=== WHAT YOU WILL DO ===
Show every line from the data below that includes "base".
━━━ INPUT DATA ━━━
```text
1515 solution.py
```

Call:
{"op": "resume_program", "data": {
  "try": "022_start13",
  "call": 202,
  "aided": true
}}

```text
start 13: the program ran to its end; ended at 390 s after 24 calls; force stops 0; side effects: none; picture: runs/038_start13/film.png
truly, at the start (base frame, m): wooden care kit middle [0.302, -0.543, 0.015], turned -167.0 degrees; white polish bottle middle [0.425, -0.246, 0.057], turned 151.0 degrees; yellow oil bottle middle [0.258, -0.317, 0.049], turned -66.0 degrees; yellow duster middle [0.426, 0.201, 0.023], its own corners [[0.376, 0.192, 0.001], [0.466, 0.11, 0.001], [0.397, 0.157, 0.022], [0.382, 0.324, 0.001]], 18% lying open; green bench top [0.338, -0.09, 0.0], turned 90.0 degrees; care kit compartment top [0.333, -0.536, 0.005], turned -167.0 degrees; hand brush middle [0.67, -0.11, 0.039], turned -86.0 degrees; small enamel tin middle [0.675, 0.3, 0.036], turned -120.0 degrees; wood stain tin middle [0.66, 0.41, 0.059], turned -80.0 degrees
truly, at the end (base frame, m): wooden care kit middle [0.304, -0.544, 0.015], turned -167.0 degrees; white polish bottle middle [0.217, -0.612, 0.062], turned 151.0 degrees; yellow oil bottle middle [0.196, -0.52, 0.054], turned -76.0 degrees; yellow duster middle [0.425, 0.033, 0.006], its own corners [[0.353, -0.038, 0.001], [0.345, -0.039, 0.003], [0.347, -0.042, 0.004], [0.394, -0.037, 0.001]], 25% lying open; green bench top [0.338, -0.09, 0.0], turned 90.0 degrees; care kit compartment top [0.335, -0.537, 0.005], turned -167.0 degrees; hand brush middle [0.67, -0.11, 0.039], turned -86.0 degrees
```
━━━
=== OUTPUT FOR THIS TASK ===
truly, at the start (base frame, m): wooden care kit middle [0.302, -0.543, 0.015], turned -167.0 degrees; white polish bottle middle [0.425, -0.246, 0.057], turned 151.0 degrees; yellow oil bottle middle [0.258, -0.317, 0.049], turned -66.0 degrees; yellow duster middle [0.426, 0.201, 0.023], its own corners [[0.376, 0.192, 0.001], [0.466, 0.11, 0.001], [0.397, 0.157, 0.022], [0.382, 0.324, 0.001]], 18% lying open; green bench top [0.338, -0.09, 0.0], turned 90.0 degrees; care kit compartment top [0.333, -0.536, 0.005], turned -167.0 degrees; hand brush middle [0.67, -0.11, 0.039], turned -86.0 degrees; small enamel tin middle [0.675, 0.3, 0.036], turned -120.0 degrees; wood stain tin middle [0.66, 0.41, 0.059], turned -80.0 degrees
truly, at the end (base frame, m): wooden care kit middle [0.304, -0.544, 0.015], turned -167.0 degrees; white polish bottle middle [0.217, -0.612, 0.062], turned 151.0 degrees; yellow oil bottle middle [0.196, -0.52, 0.054], turned -76.0 degrees; yellow duster middle [0.425, 0.033, 0.006], its own corners [[0.353, -0.038, 0.001], [0.345, -0.039, 0.003], [0.347, -0.042, 0.004], [0.394, -0.037, 0.001]], 25% lying open; green bench top [0.338, -0.09, 0.0], turned 90.0 degrees; care kit compartment top [0.335, -0.537, 0.005], turned -167.0 degrees; hand brush middle [0.67, -0.11, 0.039], turned -86.0 degrees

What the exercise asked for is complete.